Tiniteqilaaq
"Quatre-vingts personnes, pas de routes, pas d'horaire de ferry — et bien plus de chiens que de personnes."
Le bateau de Tasiilaq à Tiniteqilaaq prend environ deux heures en eau ouverte, ou plus quand la glace force des détours. J’ai fait la traversée fin mars dans un petit bateau à moteur avec trois chasseurs qui rentraient de Tasiilaq avec des provisions, assis sur une caisse qui contenait en fait du sucre et du lait concentré, regardant les parois du fjord s’élever de chaque côté jusqu’à ce que le ciel ne soit plus qu’une bande de gris pâle au-dessus. Le conducteur du bateau connaissait chaque chenal dans la glace. Il s’y faufilait comme un citadin se déplace dans la circulation, lisant les ouvertures trois coups à l’avance, ajustant la vitesse sans paraître y penser. J’ai essayé de ne pas faire de contact visuel avec la glace qui glissait contre la coque à portée de bras.
Tiniteqilaaq est assis à la tête d’un fjord appelé Sermilik — un fjord qui draine l’un des systèmes glaciaires les plus actifs du Groenland oriental, produisant des icebergs à un rythme qui maintient la voie navigable obstruée une grande partie de l’année. Le village lui-même représente peut-être trente maisons, peintes dans les habituels rouges et bleus et jaunes groenlandais, perchées sur une étroite corniche rocheuse au-dessus de l’eau. Il y a un petit magasin ouvert à des heures irrégulières, une école, un bâtiment communautaire. Pas d’hôtel — les maisons d’hôtes sont des chambres libres dans des maisons familiales, qu’on arrange via le bureau touristique de Tasiilaq avant le départ, en supposant que l’hôte vous accueillera à l’arrivée du bateau. La mienne était une femme d’une soixantaine d’années qui m’a montré ma chambre, laissé un thermos de thé et disparu.
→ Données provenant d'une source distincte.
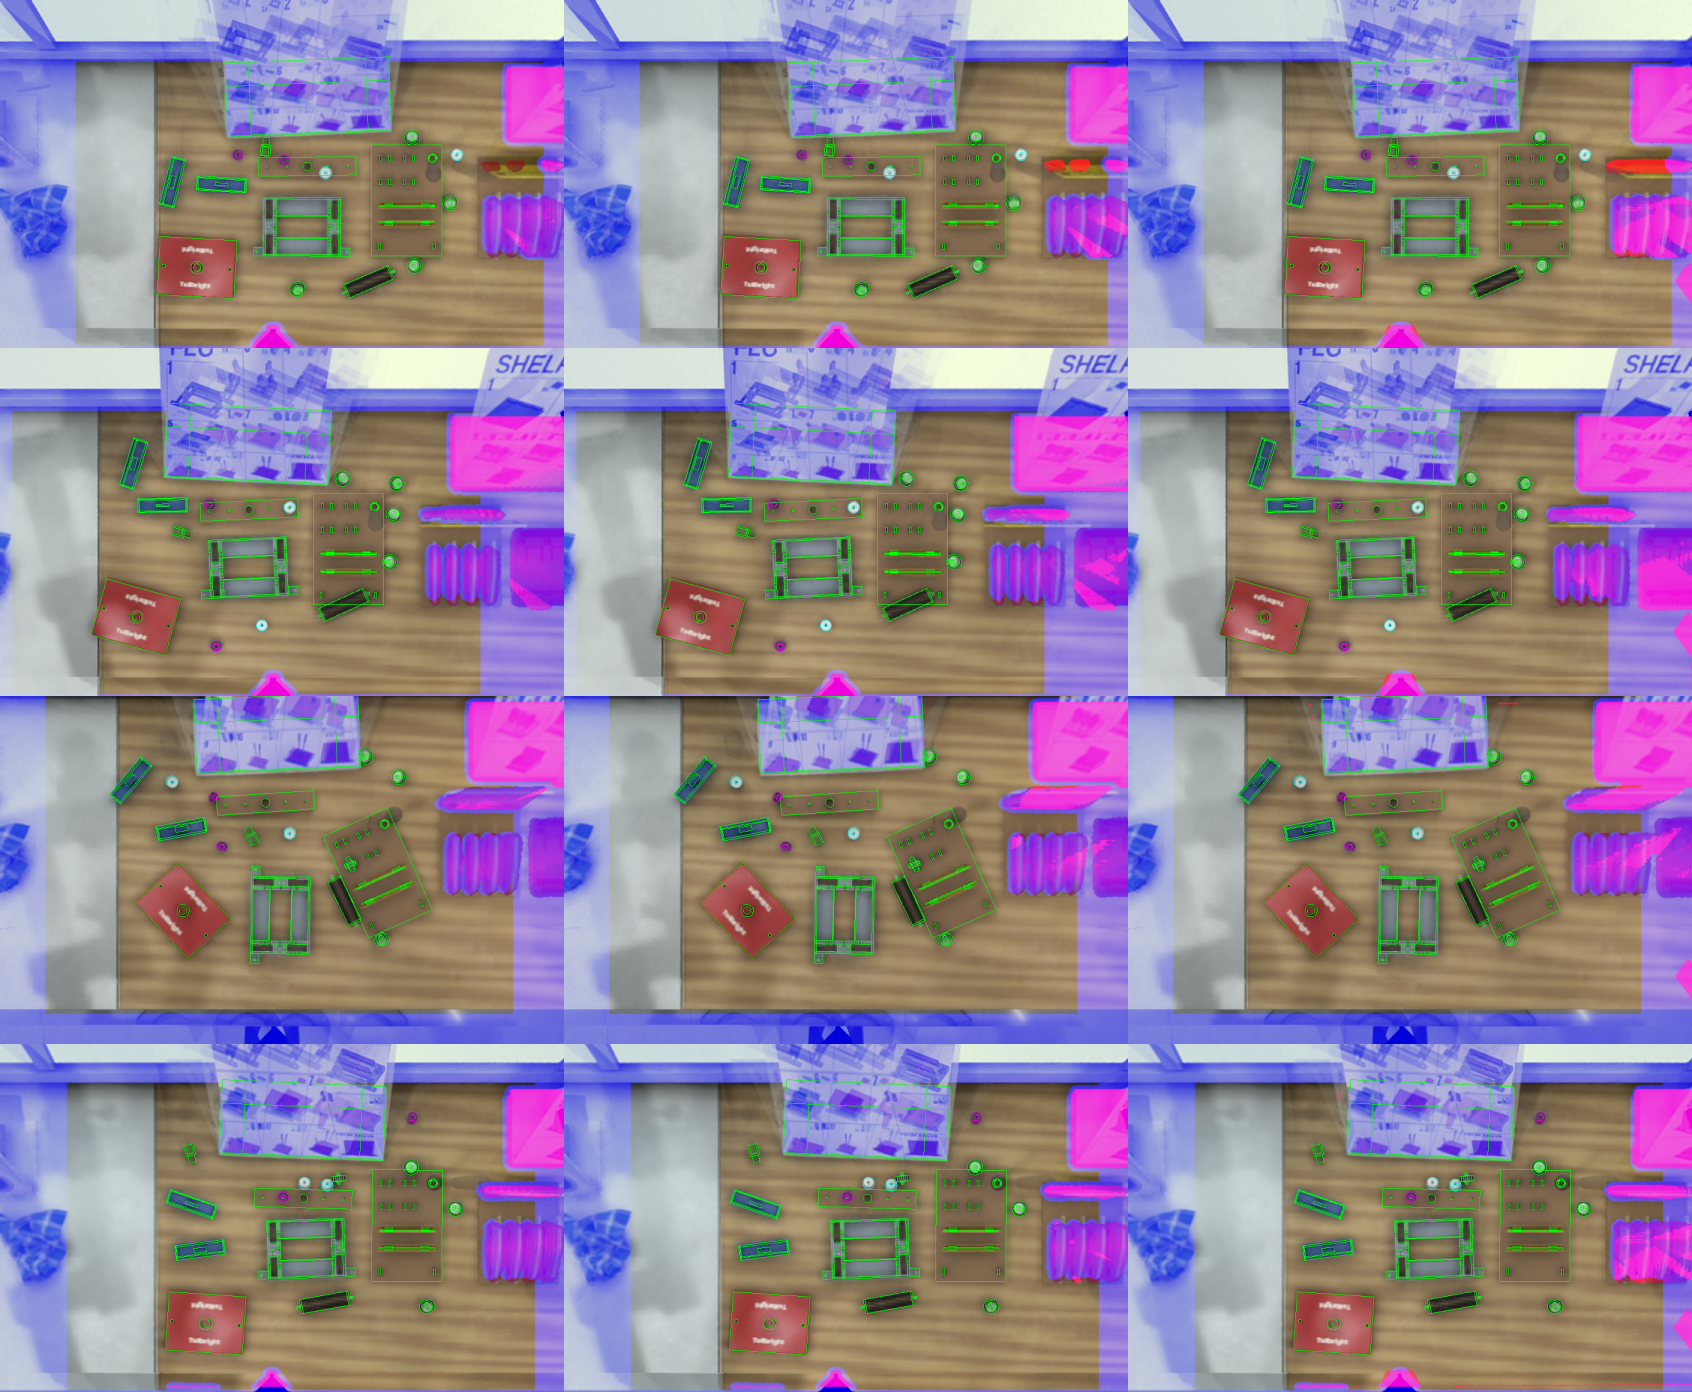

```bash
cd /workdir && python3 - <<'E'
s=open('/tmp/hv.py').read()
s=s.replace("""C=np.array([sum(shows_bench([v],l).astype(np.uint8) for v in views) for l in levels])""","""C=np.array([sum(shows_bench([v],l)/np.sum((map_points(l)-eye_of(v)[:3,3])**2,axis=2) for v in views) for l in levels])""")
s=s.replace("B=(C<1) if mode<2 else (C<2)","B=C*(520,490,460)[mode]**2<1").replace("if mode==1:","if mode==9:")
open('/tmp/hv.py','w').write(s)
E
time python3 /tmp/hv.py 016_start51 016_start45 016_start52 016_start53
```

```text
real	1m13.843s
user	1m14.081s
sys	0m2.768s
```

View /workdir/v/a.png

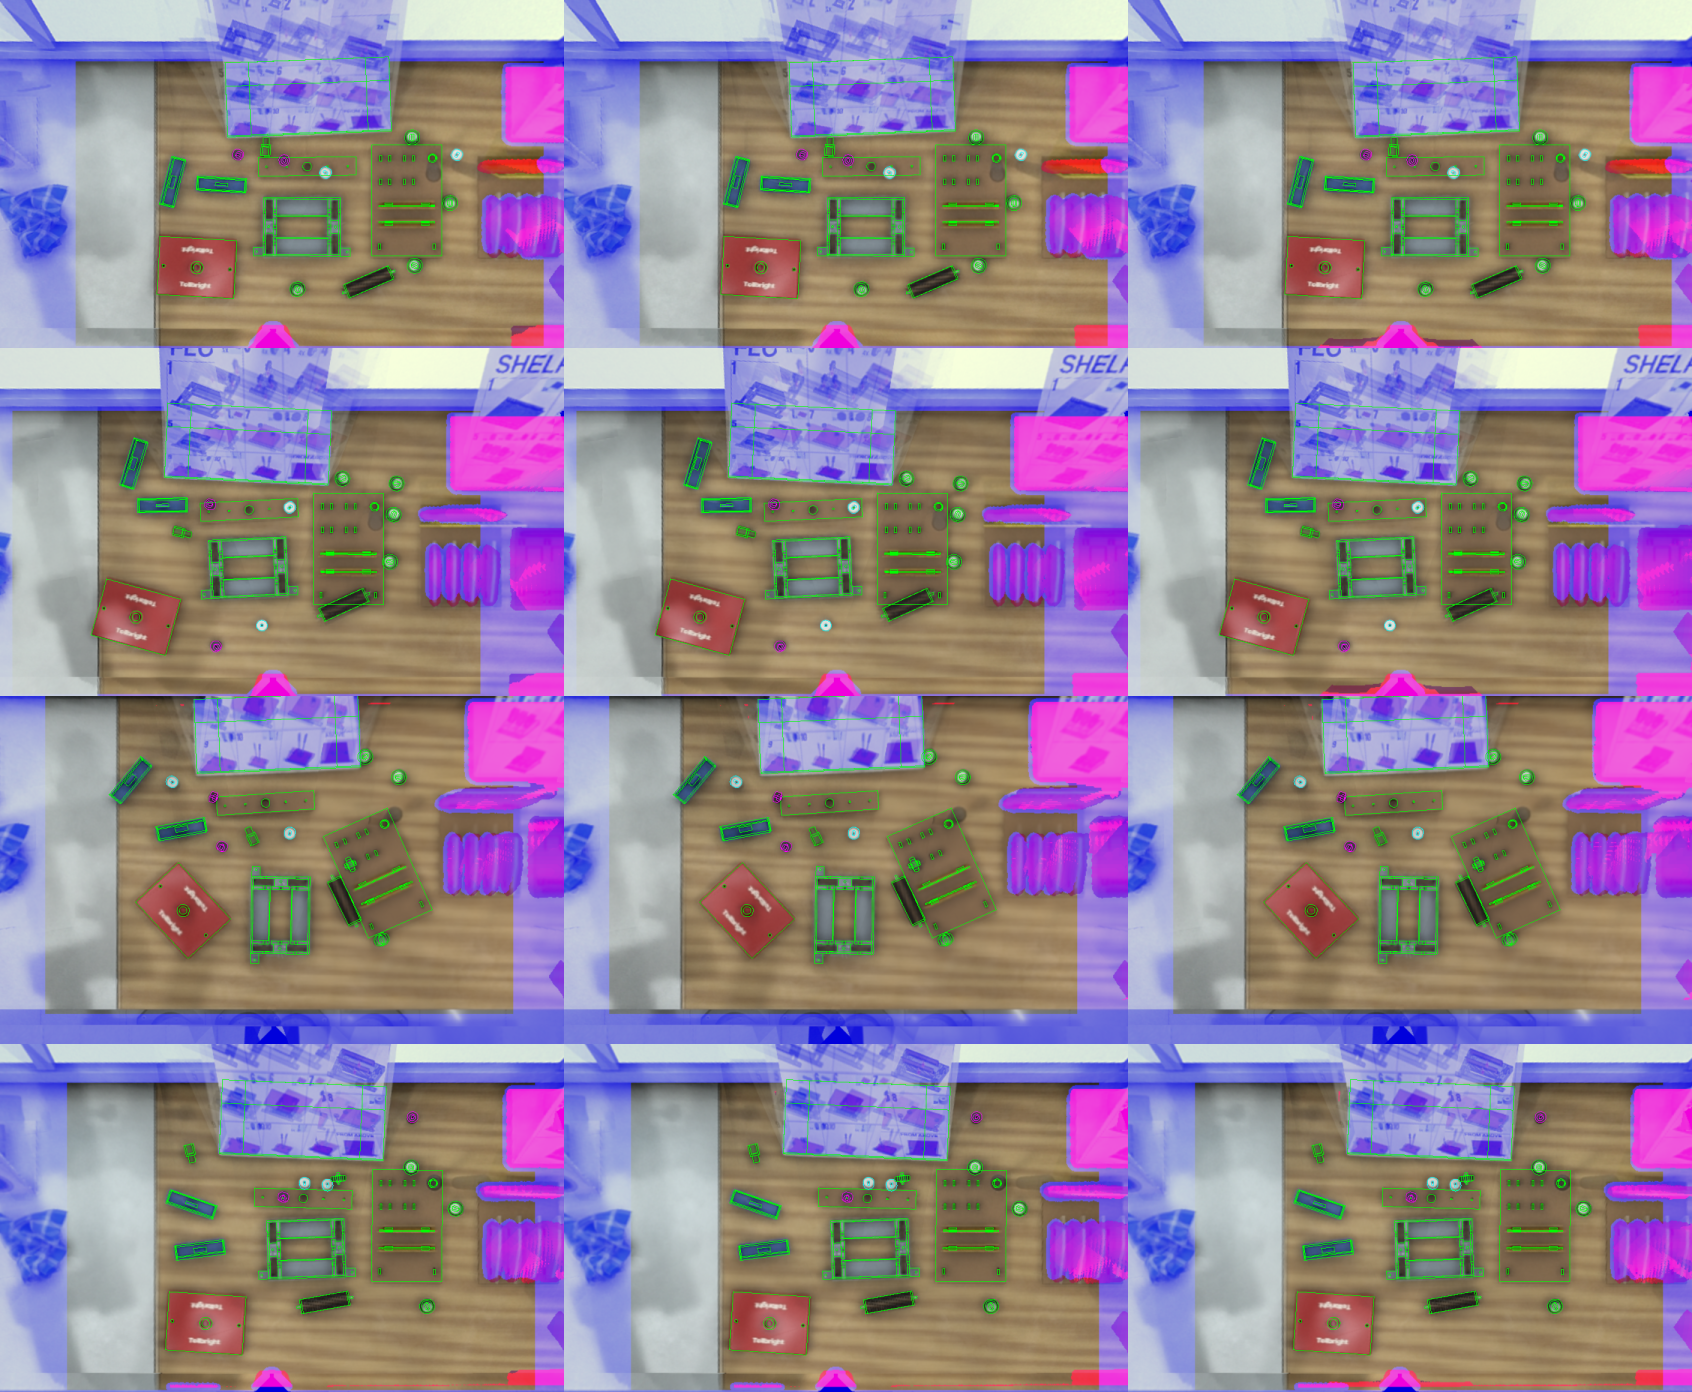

La chambre avait une fenêtre face au fjord et je me suis assis à la regarder pendant une heure en observant les icebergs passer à la dérive et j’ai ressenti quelque chose pour lequel je n’ai pas de mot précis — pas la solitude exactement, plutôt du soulagement.

Les chiens sont partout à Tiniteqilaaq — enchaînés au bord du village en groupes, des chiens de traîneau groenlandais aux pâles yeux de loup et à leur constant hurlement sourd. Dans un endroit si petit, ils sont plus nombreux que les gens. Les chasseurs les utilisent sur la glace de mer pendant l’hiver, faisant courir des attelages vers la côte extérieure où le bord de la glace amène des phoques et parfois des ours polaires. J’ai regardé un attelage être attelé un matin avant l’aube — le chaos organisé de l’opération, le chien de tête placé en premier, les autres accrochés par un système qui semblait désinvolte jusqu’à ce que ce soit fait et soudainement serré et intentionnel. Ils sont partis dans un nuage de neige, vingt chiens en formation en éventail, et le son a porté pendant des minutes après qu’ils aient disparu au coin du promontoire.

Il n’y a pas d’infrastructure touristique ici et c’est précisément le point. On n’est pas un visiteur d’une expérience ; on est un invité dans un endroit. La distinction compte. J’ai mangé avec la famille de mon hôte les deux soirs, des repas de phoque bouilli avec du flétan séché et du thé, et la conversation était en partie en danois, en partie en groenlandais avec sa fille traduisant, en partie en gestes et en rires à ce que j’avais mal compris. Sa petite-fille, d’environ huit ans, a passé les deux repas à m’observer manger avec une expression d’intérêt scientifique. Au deuxième soir elle avait décidé que j’étais acceptable et s’est hissée sur le banc à côté de moi pour me montrer quelque chose sur sa tablette — un dessin animé, pas en groenlandais ni en danois mais en anglais. Le monde arrive ici aussi, juste différemment.
Quand y aller : Mars et avril pour la glace de mer, la culture du traîneau à chiens et les aurores boréales. De fin juin à août pour l’eau ouverte, les excursions en bateau parmi les icebergs dans le fjord Sermilik et la longue lumière. Planifiez la logistique via Tasiilaq ; les maisons d’hôtes nécessitent un préavis et le calendrier du bateau dépend des conditions de glace. Venez avec plus de temps que vous pensez en avoir besoin — les retards météo sont la norme, pas l’exception.